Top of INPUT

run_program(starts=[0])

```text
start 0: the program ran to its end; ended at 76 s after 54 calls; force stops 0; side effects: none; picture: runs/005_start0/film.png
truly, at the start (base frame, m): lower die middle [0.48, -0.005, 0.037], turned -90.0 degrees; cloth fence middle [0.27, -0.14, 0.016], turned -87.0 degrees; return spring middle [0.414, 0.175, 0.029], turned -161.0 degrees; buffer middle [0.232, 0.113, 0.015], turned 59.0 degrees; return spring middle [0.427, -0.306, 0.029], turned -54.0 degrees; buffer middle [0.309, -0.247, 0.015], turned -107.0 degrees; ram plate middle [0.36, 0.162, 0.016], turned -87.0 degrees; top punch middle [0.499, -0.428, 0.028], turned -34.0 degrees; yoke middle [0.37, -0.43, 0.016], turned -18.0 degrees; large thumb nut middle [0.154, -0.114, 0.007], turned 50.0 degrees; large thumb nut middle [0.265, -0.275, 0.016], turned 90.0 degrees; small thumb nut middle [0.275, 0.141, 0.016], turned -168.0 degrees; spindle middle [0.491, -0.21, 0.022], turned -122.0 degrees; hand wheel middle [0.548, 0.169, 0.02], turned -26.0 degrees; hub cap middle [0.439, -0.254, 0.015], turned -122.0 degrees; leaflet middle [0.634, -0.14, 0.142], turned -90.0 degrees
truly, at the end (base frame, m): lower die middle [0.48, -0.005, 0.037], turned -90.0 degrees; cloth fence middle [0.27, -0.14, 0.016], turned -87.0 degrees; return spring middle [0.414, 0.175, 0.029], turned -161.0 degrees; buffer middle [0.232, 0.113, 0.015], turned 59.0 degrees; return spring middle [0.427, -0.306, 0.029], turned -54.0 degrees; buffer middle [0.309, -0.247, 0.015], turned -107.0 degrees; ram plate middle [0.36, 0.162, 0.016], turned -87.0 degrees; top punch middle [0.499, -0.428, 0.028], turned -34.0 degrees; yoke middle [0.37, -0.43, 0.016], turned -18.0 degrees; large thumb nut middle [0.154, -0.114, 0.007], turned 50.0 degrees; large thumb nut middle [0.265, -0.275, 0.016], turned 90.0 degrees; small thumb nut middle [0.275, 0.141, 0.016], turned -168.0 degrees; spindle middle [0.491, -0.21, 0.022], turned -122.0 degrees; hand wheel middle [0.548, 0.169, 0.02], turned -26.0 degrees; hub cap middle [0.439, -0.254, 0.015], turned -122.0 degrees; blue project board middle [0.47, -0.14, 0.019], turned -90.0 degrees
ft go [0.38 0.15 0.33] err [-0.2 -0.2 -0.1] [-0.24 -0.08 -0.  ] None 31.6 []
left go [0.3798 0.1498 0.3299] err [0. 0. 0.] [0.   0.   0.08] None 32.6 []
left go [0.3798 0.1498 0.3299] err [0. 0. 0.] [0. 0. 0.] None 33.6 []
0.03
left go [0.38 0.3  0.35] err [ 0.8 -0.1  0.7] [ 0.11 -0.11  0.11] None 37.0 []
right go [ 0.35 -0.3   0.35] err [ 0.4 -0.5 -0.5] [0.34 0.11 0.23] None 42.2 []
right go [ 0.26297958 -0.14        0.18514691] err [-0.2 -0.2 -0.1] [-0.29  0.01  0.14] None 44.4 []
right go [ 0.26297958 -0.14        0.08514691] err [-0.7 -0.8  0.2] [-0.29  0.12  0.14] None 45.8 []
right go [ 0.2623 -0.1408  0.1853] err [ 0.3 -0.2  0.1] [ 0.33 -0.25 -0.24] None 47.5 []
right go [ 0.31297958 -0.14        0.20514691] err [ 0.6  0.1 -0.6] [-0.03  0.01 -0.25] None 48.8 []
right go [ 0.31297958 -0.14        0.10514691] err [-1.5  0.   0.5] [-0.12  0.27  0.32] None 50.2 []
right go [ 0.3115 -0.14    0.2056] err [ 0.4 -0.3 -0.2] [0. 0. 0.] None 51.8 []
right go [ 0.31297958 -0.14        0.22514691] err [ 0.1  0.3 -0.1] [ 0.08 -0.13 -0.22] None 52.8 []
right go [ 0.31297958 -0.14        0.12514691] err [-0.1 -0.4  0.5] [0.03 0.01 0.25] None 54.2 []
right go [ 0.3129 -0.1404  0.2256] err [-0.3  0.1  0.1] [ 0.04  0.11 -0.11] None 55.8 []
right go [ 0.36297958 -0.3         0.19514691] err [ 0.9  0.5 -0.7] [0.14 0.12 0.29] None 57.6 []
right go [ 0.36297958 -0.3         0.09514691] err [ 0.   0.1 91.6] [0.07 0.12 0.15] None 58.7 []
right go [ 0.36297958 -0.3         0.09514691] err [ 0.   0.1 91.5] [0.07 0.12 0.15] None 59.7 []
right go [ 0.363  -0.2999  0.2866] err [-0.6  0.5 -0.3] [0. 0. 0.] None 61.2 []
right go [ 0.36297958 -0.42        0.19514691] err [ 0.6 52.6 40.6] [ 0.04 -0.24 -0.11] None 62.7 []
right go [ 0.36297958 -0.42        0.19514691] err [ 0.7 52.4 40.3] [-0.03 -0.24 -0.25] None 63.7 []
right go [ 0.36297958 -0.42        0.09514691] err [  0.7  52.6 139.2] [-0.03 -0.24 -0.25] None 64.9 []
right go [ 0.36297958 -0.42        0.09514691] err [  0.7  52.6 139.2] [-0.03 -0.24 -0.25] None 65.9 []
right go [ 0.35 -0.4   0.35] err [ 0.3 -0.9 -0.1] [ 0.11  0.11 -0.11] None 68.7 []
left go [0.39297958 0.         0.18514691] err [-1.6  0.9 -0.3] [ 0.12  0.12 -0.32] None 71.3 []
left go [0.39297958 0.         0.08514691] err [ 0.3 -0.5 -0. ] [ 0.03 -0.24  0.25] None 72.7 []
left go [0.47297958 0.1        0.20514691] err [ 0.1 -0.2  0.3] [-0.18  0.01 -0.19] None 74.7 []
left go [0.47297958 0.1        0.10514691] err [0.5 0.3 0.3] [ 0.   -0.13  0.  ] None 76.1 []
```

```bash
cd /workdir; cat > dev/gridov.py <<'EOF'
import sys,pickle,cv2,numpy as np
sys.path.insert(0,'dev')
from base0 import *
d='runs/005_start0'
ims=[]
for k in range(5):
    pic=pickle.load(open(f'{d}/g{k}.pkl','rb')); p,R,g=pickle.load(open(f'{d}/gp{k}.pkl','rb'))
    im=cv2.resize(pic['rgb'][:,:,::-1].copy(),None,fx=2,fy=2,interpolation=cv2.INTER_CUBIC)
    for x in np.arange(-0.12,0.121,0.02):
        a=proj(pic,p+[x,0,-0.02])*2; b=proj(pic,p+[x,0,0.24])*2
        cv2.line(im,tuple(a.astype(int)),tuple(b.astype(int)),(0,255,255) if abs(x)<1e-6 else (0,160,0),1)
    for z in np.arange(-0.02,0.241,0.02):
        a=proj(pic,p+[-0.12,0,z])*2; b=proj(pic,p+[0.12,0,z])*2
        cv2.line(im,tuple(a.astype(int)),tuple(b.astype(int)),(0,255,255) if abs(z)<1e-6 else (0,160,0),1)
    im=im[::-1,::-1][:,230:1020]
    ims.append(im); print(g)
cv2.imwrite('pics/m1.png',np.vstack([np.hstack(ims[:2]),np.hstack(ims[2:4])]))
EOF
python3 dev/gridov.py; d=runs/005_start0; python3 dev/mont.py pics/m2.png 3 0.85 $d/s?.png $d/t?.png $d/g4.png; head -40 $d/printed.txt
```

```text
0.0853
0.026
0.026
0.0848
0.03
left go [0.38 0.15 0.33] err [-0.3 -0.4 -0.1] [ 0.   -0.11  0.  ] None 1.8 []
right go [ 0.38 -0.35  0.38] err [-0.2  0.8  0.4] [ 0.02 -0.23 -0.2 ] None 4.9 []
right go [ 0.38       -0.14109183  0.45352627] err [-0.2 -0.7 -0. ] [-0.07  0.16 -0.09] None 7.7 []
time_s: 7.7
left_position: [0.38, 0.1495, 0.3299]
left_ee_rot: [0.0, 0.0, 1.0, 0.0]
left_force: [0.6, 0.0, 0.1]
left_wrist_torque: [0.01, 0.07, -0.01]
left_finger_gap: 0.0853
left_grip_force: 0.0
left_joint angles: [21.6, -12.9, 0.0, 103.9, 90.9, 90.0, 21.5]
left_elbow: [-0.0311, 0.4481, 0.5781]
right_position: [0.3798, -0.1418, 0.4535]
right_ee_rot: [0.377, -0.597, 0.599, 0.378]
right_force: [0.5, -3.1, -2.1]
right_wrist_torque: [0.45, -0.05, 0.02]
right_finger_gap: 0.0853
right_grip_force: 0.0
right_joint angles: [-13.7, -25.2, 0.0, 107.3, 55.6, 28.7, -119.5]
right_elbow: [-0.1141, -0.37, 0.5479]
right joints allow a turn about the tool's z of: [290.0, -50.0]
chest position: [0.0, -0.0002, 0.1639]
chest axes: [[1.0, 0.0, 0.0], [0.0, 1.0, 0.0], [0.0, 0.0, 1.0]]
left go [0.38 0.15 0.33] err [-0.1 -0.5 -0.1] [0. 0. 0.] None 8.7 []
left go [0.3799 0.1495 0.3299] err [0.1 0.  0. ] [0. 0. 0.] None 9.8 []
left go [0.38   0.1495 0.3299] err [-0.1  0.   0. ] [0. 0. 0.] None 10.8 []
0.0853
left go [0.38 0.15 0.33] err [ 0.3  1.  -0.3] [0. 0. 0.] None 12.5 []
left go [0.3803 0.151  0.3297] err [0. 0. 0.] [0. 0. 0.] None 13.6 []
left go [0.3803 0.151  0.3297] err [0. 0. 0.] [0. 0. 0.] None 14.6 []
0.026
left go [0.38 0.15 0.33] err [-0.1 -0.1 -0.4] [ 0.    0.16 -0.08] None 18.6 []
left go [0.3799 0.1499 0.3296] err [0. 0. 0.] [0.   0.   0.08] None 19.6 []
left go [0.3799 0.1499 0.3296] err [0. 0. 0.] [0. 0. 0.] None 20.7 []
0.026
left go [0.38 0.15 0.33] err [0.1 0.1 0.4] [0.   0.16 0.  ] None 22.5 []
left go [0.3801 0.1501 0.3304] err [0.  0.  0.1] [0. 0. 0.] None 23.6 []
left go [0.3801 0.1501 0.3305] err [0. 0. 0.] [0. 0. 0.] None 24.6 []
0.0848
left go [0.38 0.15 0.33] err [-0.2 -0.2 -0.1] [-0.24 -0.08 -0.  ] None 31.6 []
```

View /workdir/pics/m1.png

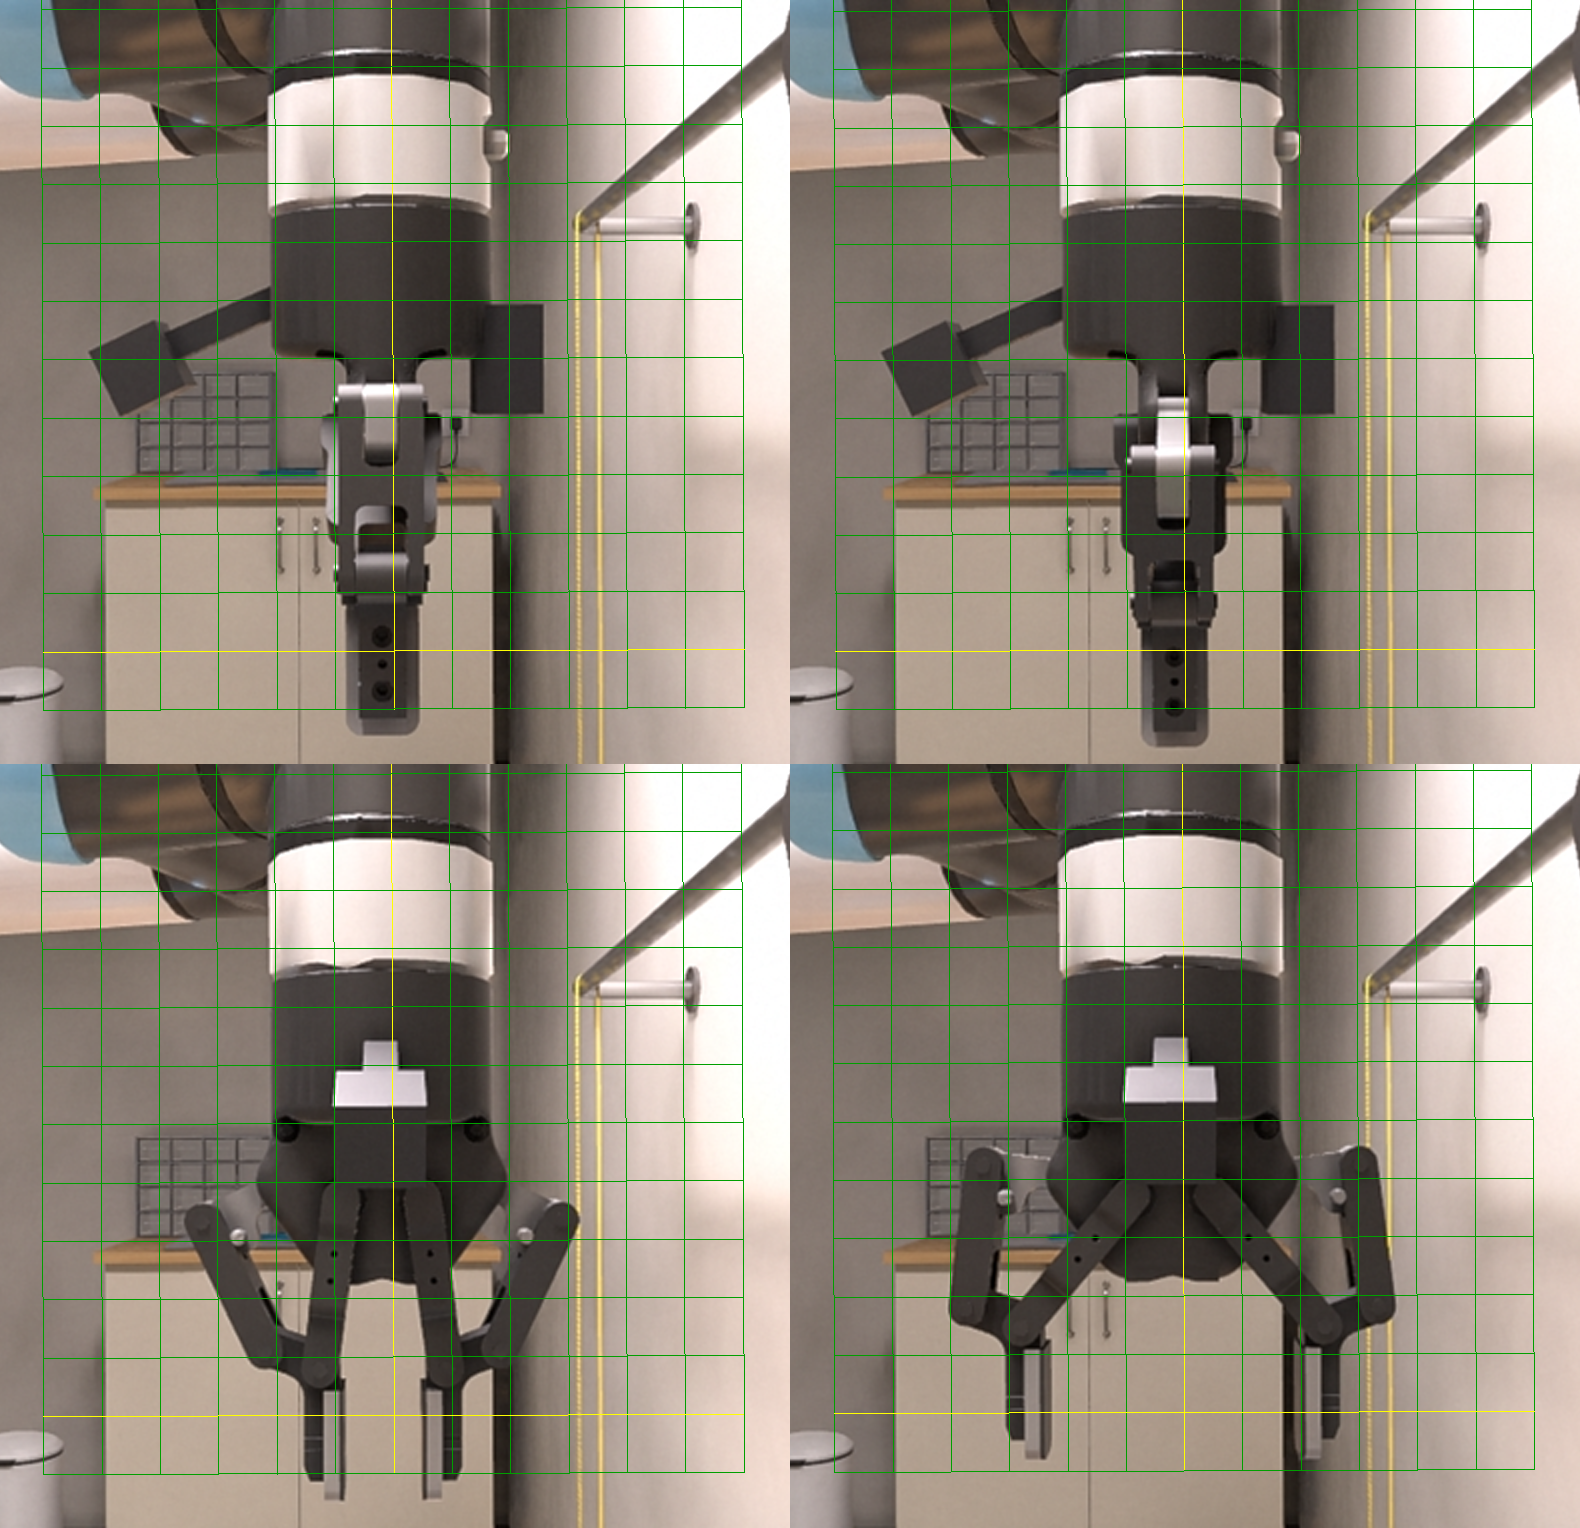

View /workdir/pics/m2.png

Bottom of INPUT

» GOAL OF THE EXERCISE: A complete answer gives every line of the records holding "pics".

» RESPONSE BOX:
cv2.imwrite('pics/m1.png',np.vstack([np.hstack(ims[:2]),np.hstack(ims[2:4])]))
python3 dev/gridov.py; d=runs/005_start0; python3 dev/mont.py pics/m2.png 3 0.85 $d/s?.png $d/t?.png $d/g4.png; head -40 $d/printed.txt
View /workdir/pics/m1.png
View /workdir/pics/m2.png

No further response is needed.